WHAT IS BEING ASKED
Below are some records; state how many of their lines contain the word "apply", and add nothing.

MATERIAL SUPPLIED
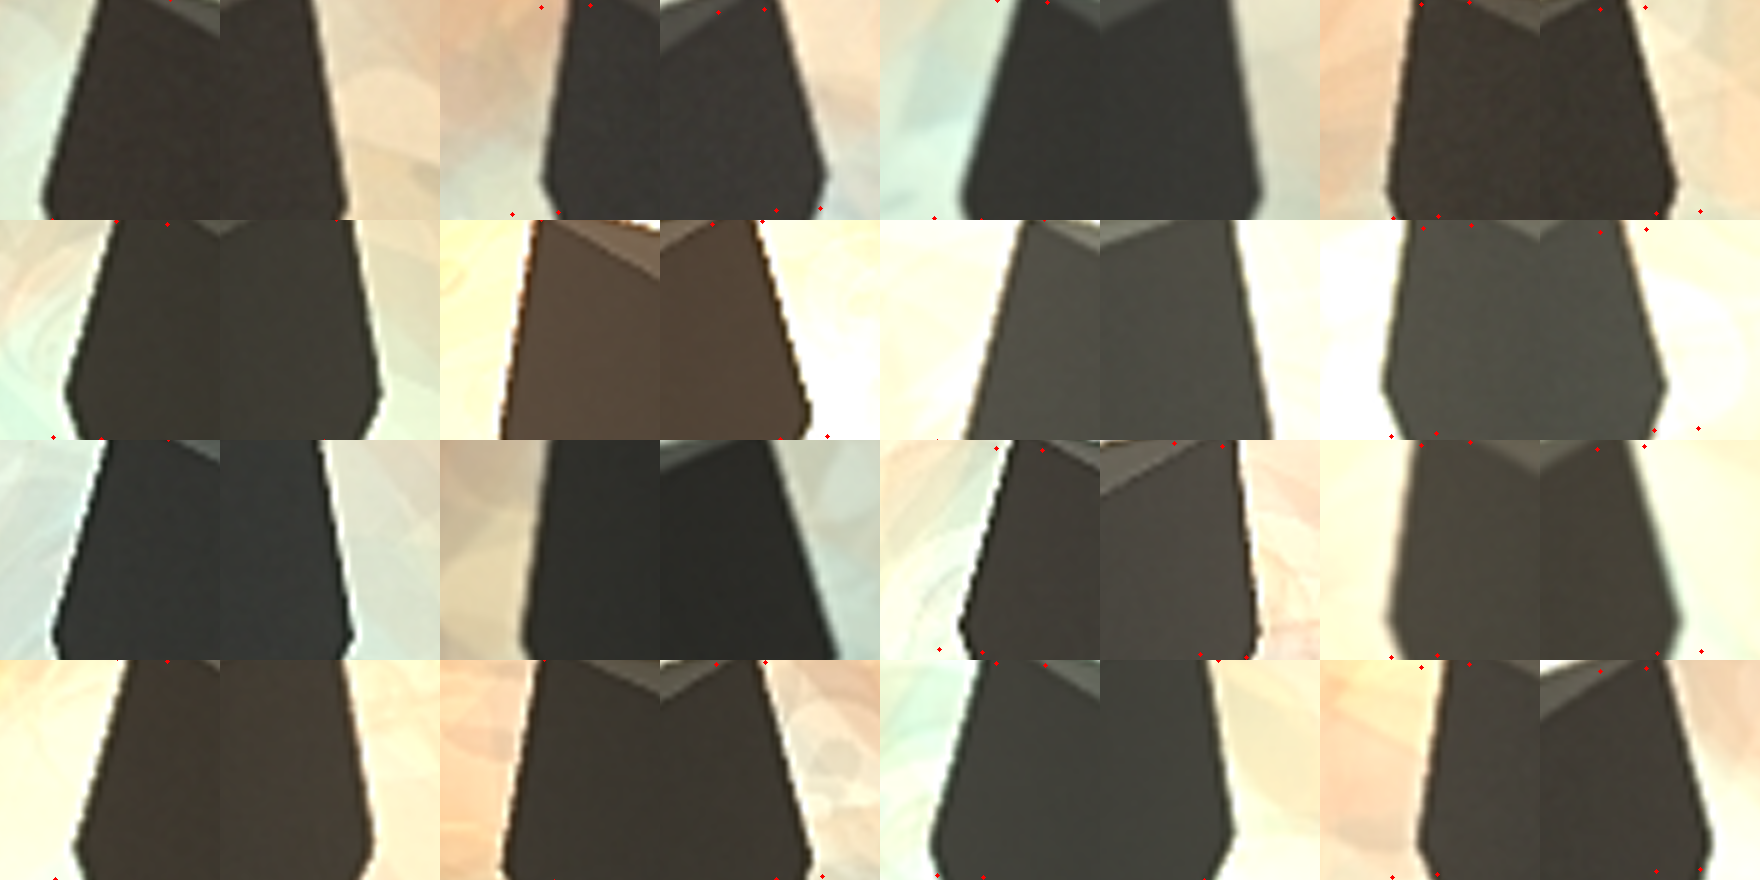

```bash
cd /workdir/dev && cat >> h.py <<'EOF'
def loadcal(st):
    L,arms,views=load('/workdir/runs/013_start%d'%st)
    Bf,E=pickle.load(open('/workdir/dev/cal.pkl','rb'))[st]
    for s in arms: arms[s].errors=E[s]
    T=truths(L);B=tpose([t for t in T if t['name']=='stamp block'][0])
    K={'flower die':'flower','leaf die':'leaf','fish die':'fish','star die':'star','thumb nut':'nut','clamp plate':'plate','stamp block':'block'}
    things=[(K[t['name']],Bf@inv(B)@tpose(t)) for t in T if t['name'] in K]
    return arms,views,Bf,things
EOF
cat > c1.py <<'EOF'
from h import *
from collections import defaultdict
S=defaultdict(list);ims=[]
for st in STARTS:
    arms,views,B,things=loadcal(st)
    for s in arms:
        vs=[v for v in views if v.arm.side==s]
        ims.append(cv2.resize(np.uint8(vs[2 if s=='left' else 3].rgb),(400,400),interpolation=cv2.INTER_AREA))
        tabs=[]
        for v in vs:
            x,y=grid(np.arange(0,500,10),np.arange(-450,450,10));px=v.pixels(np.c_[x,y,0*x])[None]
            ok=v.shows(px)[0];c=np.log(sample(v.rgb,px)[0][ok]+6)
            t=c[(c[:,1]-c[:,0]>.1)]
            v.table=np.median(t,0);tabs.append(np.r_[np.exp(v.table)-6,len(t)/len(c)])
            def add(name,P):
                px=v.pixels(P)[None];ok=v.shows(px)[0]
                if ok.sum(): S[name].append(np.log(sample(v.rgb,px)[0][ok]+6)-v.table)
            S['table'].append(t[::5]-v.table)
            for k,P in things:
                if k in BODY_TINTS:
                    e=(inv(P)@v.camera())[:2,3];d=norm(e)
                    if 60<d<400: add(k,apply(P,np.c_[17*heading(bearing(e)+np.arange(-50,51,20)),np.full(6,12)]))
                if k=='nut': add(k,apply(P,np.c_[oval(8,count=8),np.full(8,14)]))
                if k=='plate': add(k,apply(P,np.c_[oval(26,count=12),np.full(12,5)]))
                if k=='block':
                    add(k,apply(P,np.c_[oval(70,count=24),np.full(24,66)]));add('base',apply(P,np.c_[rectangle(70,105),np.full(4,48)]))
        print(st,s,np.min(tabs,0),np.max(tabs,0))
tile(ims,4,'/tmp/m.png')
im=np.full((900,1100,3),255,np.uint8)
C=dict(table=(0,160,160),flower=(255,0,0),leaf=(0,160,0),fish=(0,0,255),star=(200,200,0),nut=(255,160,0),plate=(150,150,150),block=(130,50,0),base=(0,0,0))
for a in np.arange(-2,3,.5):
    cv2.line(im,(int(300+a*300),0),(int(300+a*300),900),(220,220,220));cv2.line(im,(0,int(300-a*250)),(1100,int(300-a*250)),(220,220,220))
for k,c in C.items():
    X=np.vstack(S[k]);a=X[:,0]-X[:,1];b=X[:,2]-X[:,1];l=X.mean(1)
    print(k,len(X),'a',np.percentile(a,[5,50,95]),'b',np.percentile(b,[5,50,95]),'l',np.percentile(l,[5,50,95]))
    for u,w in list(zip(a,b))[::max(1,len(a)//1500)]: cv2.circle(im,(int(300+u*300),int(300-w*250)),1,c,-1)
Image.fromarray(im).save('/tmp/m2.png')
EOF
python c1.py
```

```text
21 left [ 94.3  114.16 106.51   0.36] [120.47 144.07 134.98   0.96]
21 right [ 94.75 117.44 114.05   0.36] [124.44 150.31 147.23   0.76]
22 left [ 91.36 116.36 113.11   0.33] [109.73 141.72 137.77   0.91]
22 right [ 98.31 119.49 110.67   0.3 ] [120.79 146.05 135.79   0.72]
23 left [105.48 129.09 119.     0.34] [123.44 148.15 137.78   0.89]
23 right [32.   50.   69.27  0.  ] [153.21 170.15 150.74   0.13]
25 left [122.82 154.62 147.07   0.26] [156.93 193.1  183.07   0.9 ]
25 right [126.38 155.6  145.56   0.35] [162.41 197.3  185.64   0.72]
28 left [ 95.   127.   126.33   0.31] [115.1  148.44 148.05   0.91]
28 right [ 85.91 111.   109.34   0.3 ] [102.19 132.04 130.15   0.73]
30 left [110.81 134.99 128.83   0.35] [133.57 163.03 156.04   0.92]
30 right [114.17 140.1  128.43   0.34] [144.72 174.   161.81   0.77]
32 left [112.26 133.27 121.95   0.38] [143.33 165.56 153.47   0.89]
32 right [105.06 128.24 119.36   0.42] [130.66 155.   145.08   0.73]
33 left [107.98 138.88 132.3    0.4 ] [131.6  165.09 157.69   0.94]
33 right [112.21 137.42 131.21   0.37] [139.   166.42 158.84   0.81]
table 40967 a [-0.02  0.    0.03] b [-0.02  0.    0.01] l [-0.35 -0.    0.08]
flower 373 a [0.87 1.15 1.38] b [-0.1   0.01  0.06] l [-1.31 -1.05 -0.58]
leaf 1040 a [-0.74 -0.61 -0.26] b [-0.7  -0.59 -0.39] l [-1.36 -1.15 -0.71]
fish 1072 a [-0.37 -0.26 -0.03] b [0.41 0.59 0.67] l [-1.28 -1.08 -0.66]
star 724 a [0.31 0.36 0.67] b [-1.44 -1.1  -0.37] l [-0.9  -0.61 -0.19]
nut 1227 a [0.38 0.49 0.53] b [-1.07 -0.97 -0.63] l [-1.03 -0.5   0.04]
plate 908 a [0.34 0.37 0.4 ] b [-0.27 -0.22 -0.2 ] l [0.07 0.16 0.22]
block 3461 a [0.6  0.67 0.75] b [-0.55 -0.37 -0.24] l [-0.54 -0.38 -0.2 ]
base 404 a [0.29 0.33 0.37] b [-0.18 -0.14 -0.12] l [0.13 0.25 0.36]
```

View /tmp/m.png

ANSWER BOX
4